Torpeza Y Corrupción

James Madison, cuarto presidente de Estados Unidos, explica en El Federalista (No. 57): “La elección de los gobernantes constituye el sistema característico del gobierno republicano. Los medios en que esta clase de gobierno confía para evitar la degeneración de aquellos [los gobernantes] son numerosos y variados. El más eficaz consiste en limitar los periodos para los cuales se les designa, en tal forma que sean debidamente responsables ante el pueblo” (http://libertad.org/wp-content/uploads/2013/04/El-Federalista.pdf).

Lo que Madison y sus colegas llamaban “república” equivale a lo que hoy llamamos “democracia representativa”. A finales del siglo XVIII, Madison y sus compañeros intelectuales aún se ceñían a la antigua definición de democracia, un sistema en el cual los ciudadanos se gobernaban directamente, sin intermediarios.

El sistema republicano delega “la facultad de gobierno en un pequeño número de ciudadanos, elegidos por el resto” (Madison, El Federalista No. 10).
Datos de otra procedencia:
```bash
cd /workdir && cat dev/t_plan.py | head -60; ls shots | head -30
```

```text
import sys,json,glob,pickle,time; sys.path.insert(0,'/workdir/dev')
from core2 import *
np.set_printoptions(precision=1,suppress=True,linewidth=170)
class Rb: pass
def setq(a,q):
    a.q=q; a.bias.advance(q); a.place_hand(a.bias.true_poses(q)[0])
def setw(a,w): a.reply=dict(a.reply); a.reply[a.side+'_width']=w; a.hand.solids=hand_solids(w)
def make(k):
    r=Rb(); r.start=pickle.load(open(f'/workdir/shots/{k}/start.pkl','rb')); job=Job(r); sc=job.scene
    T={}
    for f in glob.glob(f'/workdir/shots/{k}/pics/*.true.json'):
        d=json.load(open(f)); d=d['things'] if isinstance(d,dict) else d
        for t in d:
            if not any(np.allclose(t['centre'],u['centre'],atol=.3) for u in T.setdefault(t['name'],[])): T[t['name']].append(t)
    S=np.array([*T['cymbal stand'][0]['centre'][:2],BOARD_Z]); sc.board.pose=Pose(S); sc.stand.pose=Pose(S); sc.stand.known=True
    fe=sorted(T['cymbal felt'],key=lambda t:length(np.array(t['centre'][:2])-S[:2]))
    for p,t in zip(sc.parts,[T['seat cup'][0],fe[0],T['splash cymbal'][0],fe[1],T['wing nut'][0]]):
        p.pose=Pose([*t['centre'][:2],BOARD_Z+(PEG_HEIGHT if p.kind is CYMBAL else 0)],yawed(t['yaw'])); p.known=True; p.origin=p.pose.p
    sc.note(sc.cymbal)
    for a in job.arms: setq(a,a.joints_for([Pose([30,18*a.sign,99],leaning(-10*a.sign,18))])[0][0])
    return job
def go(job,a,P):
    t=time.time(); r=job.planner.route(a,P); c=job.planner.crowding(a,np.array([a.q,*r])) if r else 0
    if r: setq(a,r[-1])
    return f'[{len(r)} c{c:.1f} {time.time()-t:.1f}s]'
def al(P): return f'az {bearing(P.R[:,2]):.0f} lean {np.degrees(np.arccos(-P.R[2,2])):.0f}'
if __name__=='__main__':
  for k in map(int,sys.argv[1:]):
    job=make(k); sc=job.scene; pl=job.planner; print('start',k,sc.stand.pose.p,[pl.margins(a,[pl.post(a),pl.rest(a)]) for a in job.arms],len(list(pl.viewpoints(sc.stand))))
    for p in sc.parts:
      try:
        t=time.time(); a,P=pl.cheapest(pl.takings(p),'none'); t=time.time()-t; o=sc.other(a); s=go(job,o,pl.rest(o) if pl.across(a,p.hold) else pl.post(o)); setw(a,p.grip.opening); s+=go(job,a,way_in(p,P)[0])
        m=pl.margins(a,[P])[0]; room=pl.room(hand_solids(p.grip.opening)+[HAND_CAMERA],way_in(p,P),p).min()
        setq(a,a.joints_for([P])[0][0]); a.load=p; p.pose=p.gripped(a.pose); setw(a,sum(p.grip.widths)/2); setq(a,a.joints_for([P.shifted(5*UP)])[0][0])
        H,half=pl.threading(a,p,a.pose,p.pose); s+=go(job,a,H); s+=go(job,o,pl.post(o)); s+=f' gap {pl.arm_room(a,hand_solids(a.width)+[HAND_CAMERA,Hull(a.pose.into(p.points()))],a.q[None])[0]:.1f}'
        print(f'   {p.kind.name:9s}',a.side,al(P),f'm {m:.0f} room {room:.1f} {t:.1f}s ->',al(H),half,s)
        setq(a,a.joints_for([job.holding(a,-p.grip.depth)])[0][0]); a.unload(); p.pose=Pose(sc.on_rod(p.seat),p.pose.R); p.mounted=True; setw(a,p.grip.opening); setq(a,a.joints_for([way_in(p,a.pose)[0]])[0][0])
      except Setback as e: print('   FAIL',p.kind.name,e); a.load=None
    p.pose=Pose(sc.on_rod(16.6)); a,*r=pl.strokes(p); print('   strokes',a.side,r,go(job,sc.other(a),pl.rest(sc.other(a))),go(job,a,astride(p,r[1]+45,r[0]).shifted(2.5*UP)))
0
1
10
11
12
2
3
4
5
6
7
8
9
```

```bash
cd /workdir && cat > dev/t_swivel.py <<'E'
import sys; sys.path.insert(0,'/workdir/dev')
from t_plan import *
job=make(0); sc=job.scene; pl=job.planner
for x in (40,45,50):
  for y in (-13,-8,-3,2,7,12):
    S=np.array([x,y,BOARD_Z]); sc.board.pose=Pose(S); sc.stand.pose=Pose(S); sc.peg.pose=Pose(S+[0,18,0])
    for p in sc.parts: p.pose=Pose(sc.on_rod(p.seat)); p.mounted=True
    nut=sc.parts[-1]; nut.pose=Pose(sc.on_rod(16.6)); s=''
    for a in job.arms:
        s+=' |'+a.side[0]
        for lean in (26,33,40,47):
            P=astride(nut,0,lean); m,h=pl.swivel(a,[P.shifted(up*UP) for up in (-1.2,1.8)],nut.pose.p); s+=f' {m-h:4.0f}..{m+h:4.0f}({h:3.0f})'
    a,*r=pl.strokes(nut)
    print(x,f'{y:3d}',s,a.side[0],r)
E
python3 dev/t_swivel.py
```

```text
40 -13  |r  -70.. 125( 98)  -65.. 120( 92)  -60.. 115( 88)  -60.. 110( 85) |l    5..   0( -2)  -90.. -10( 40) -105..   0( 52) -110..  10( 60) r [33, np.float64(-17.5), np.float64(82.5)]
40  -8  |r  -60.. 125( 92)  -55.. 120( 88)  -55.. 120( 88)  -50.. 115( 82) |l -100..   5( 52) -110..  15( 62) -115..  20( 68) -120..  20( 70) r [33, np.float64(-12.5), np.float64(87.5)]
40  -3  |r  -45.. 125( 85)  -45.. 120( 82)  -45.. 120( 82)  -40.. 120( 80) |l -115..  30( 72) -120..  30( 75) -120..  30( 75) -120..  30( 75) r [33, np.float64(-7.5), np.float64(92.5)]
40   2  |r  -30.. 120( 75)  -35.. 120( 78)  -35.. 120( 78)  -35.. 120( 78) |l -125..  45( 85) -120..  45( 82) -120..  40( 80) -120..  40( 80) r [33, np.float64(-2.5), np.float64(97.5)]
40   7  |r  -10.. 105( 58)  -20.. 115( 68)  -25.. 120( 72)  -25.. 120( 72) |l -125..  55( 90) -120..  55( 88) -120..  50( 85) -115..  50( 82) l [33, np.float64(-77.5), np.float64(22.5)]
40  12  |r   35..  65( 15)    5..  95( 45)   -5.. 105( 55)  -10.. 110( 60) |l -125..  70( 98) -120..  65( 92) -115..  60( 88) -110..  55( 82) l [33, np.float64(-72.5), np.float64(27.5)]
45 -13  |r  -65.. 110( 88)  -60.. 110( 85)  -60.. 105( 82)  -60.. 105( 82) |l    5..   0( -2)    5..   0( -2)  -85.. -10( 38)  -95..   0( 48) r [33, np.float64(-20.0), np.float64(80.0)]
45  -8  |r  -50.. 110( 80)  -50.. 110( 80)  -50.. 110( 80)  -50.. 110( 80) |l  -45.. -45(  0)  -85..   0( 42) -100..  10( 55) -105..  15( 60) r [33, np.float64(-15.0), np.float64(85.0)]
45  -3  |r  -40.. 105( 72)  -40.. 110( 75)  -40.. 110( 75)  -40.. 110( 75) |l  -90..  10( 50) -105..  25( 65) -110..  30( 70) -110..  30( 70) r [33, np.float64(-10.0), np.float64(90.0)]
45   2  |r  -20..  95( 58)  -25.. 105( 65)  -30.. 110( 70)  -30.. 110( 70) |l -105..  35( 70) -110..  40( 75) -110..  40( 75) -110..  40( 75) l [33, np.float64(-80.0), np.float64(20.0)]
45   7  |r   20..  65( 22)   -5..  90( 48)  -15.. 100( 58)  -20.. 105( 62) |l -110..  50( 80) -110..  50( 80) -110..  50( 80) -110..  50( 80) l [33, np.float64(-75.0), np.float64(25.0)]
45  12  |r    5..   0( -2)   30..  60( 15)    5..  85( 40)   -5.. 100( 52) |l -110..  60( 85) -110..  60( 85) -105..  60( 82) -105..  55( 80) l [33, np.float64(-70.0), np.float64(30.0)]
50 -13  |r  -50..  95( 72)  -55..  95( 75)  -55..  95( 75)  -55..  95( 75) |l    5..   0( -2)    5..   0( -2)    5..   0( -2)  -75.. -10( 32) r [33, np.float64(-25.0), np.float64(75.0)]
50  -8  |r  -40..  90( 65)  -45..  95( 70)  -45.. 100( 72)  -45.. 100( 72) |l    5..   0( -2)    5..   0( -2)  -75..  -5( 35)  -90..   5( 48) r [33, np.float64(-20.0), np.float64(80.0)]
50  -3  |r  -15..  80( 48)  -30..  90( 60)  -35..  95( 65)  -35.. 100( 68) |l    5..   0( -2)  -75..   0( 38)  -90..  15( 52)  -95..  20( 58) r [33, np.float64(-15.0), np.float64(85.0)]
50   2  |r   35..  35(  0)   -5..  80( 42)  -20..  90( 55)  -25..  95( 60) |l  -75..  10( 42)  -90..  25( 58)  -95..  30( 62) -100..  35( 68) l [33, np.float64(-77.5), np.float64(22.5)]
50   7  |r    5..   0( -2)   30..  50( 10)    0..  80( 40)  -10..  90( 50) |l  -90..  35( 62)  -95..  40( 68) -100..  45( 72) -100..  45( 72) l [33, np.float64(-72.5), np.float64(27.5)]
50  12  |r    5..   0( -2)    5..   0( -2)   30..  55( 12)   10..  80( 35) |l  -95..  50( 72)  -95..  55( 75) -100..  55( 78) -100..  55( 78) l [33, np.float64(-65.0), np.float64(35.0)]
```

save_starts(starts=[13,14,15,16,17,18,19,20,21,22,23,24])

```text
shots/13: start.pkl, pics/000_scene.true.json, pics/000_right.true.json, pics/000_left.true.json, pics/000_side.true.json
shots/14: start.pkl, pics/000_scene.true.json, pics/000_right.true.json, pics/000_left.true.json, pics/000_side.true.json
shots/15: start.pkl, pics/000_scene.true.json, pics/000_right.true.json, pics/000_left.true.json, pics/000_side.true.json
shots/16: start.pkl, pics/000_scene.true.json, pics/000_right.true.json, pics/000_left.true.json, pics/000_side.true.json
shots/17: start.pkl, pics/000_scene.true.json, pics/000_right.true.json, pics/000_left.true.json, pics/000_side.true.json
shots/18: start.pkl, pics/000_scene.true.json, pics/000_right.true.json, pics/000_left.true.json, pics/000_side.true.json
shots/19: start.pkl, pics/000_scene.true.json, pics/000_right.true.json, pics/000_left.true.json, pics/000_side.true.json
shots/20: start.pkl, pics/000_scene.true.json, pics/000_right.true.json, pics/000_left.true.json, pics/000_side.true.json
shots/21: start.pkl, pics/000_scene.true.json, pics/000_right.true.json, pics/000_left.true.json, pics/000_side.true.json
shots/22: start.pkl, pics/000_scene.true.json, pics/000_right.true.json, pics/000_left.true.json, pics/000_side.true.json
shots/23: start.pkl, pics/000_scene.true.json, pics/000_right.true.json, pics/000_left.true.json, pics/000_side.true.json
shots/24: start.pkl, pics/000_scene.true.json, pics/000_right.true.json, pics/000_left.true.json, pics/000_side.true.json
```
Esa delegación, según la teoría republicana, produce dos efectos importantes.

El primero: permite que la república comprenda “un número más grande de ciudadanos y una mayor extensión de territorio” que la democracia clásica. Un gobierno popular en que el cuerpo ciudadano se gobierna directamente (democracia clásica) solo puede ejercerse en un ámbito pequeño, que abarque, a lo sumo, unos cuantos miles de ciudadanos. Un gobierno popular indirecto (república o democracia representativa), en que la colectividad se gobierna indirectamente mediante representantes, puede ejercerse en un ámbito que abarque millones de personas.

El segundo efecto es que el sistema republicano permite, a través de su fórmula electoral, “conseguir como gobernantes a los hombres que posean mayor sabiduría para discernir y más virtud para procurar el bien público” (Madison, El Federalista No. 57). Evidentemente, las probabilidades de que el sistema republicano produzca buenos gobiernos dependen de ciertos factores, principalmente –según Madison– la fórmula electoral y un mandato razonablemente corto: ni tan breve que menoscabe la estabilidad y “energía” del gobierno, ni tan largo que propenda al abuso de poder y la tiranía.

En Panamá teníamos períodos presidenciales de cuatro años, que también era la duración del mandato de los diputados. Los concejales, a su vez, duraban dos años en sus cargos.

A partir de 1932 se alargó a cuatro años el período de los concejales.

En 1972, la dictadura de Torrijos prolongó a seis años el período del presidente y los representantes de corregimiento. En 1983, la dictadura de Paredes fijó en cinco años todos los períodos constitucionales, un término demasiado largo.

Si cojeamos en lo que a duración de mandatos respecta, en lo se refiere a la fórmula electoral, somos parapléjicos. El sistema electoral impuesto por los militares, aún vigente, garantiza que sus efectos serán opuestos a lo que pronosticó Madison. En vez de sabiduría y virtud, es torpeza y corrupción lo que produce.

Cada cinco años, concluidas las elecciones, se realizan reformas electorales cosméticas, que no atienden los problemas fundamentales porque quienes las plantean carecen de los conocimientos para mejorar el sistema electoral según criterios republicanos y porque, además, no tienen autonomía frente a las cúpulas de los partidos políticos, a las cuales les conviene que el régimen de indecencia creado por la dictadura permanezca inalterado.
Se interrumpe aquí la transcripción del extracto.